Dessas imagens, tentar dizer algumas palavras. Sem triagem, como isso vier. Também sem procurar compreender. Lembranças-telas.

O jogo das sete famílias

A primeira vez que encontrei Gilles Deleuze foi na casa dele em Paris, na rua de Bizerte, em 1974 ou 1975. Lembro-me somente que ele estava na cozinha e jogava com a sua filha o jogo das sete famílias. Ele ria. Não como as pessoas riem, mirando-se no fora e abrindo-se para fora delas mesmas pelo riso. Ele, ao contrário, ria de dentro. A voz, o olho, o inclinado da cabeça – como algum olhar aliás, todo Deleuze era atravessado pelo riso de dentro [que] o fazia circular, o deixava escapar sem cessar. Como se ele tivesse vivido na borda do riso, empurrado pelo riso, segurando-se com dificuldade de tempos em tempos nas palavras e nas coisas.

Bizerte era bizarro. O nome como o lugar. O nome evocava para mim, sem que eu saiba bem como, o Oriente, a Legião, tempos indistintos dos impérios coloniais desaparecidos. Aquele lugar era um parêntese. Entre lugares definidos – Batignolles, Rome,  rue des Dames, Ternes -, ele parecia pousado, sem identidade.

Por que eu tinha ido vê-lo? Nenhuma lembrança. Somente a cozinha e o autor de O Anti-Édipo, diabo pensador que diziam perverso: jogando com a sua filha o jogo das sete famílias. Acho que ele me tinha feito esperar, porque a pequena se divertia, ela devia ter uns seis ou sete anos, a partida não tinha terminado.

Eu não sei se isso tudo é verdade. Ninguém poderá verificar. Isso seria aliás absurdo. Nenhuma importância. Está tornado verdade, em imagem.

A lagosta apaixonada

Outras cenas são vagas. Deleuze em La Lorraine. Eu me perguntava por que ele gostava tanto dessa cervejaria. Ela me parecia fria, impessoal, desinteressante. Alguma coisa de Paris antes da guerra, que eu constato sem sentir. Meu pai também gostava desse lugar, pelas mesmas razões, sem dúvida, que me escapam. Da rua de Bizerte, ao longo das outras visitas, mais tarde, eu guardo a imagem de um veludo grená, um curioso móvel de madeira negra e de veludo, um pouco anos 30, um pouco bordel e burguês e ao mesmo tempo deslocado. Acho que vi esse móvel (ele mesmo? esse precisamente?) há alguns meses na vitrine de um antiquário do Marais e aquilo me deu uma estranha emoção: quase comprei-o, mas depois preferi caminhar pela rua como se isso substituísse.

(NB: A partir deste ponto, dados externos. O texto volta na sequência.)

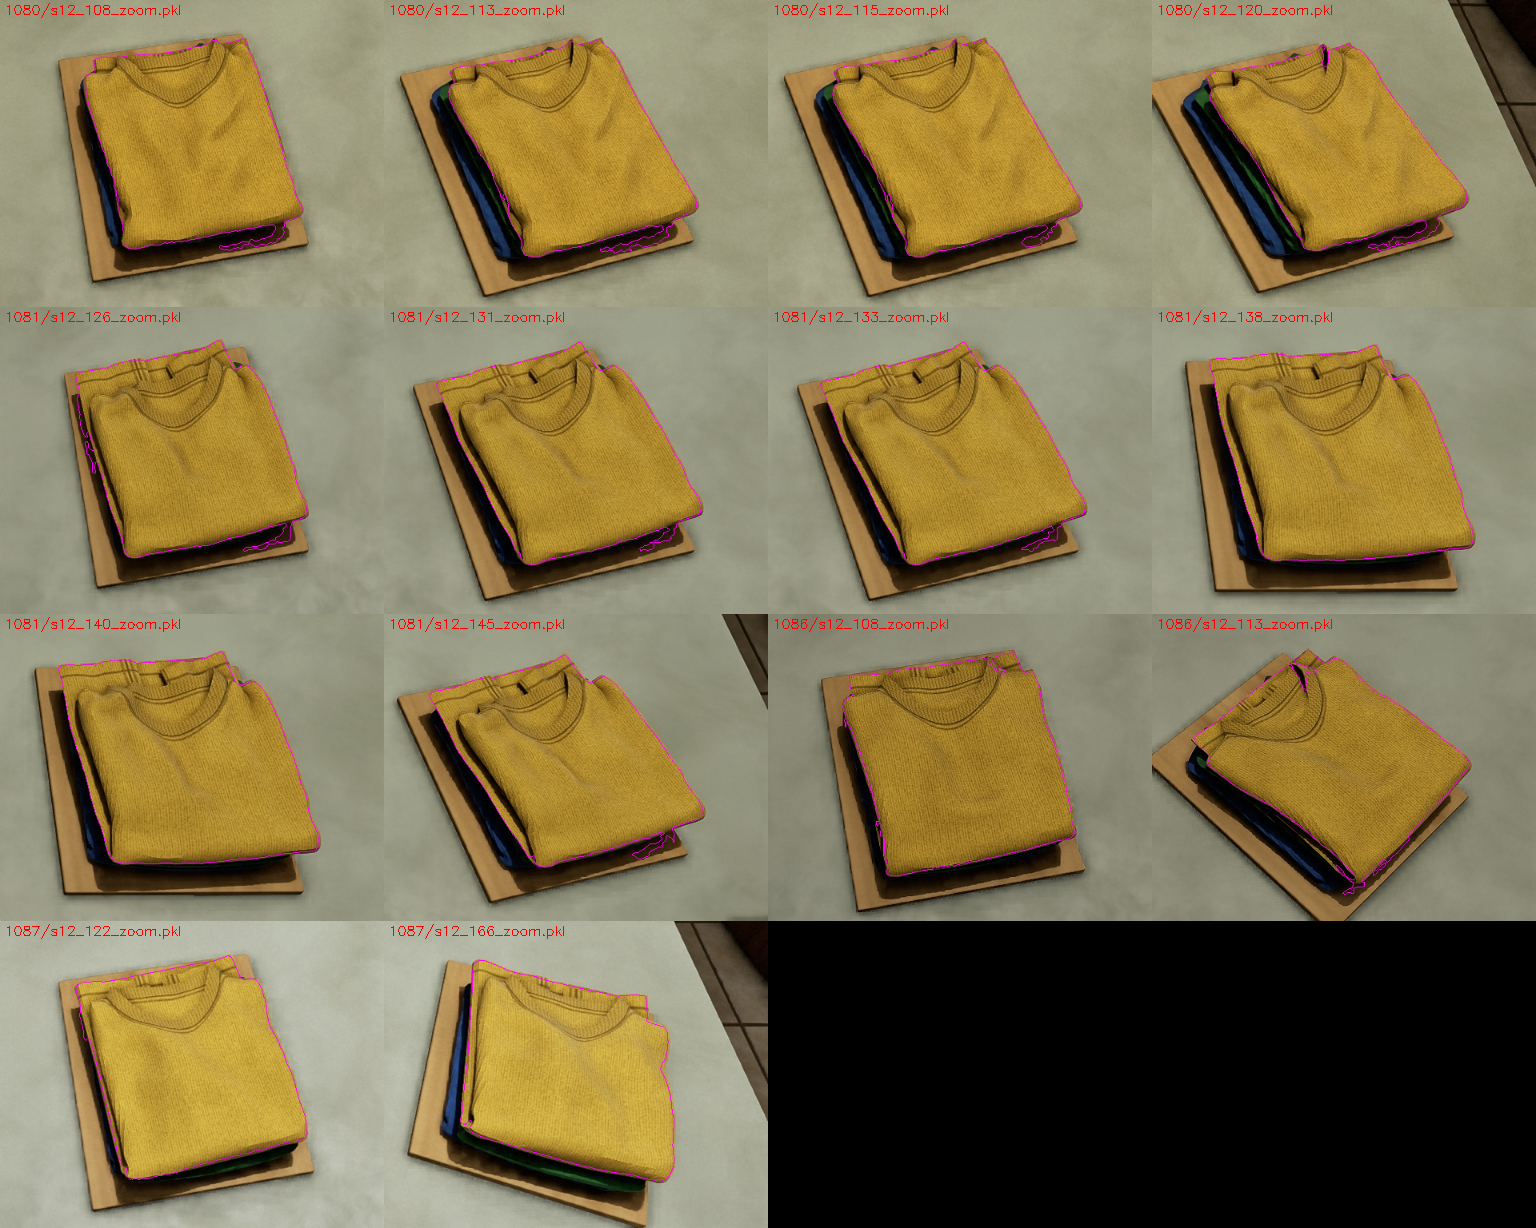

O que me resta desses anos, por volta de 1975, é – entre outras – a imagem de um almoço. Não era em La Lorraine. Eu tinha proposto a Deleuze assinar um volume de diálogos numa coleção que eu havia preparado com um amigo da Flammarion. A ideia era fazer falar um pesquisador sobre o seu itinerário, incitá-lo a responder questões mais ou menos embaraçosas sobre seu percurso teórico e deixar-lhe um espaço para esboçar oralmente projetos que ele talvez não tivesse tempo de escrever. Deleuze tinha decidido realizar esse livro com Claire Parnet. Eu evidentemente escolhi deixá-los trabalhar como quisessem.

Diálogos é um belo texto. Sinto-me feliz que essa cumplicidade tenha sido perseguida bem depois, até a série de TV intitulada Abecedário. No momento de concluir esse projeto, Deleuze estava mergulhado nas análises do devir-animal e das máquinas desejantes. Ele propôs que fôssemos comer na Lagosta Apaixonada. Esse restaurante, ao lado da Place des Ternes, era então de um gordo chef que fazia muito o estilo Falstaff e colocava conchas de creme fresco com conhaque nos molhos.

Uma coisinha

Momentos curiosos como cascas de enigmas, grãos de mistérios sem conteúdo, embaraços sem objeto – segredos sem importância… Eu não sei ao que correspondiam, em Deleuze, essas passagens de pequeno segredo, essa vela para nada. Acredito mesmo, graças a ele, que perguntar ao que “corresponde” uma conduta é uma inconveniente maneira de colocar a questão, uma fabricação de falsos problemas.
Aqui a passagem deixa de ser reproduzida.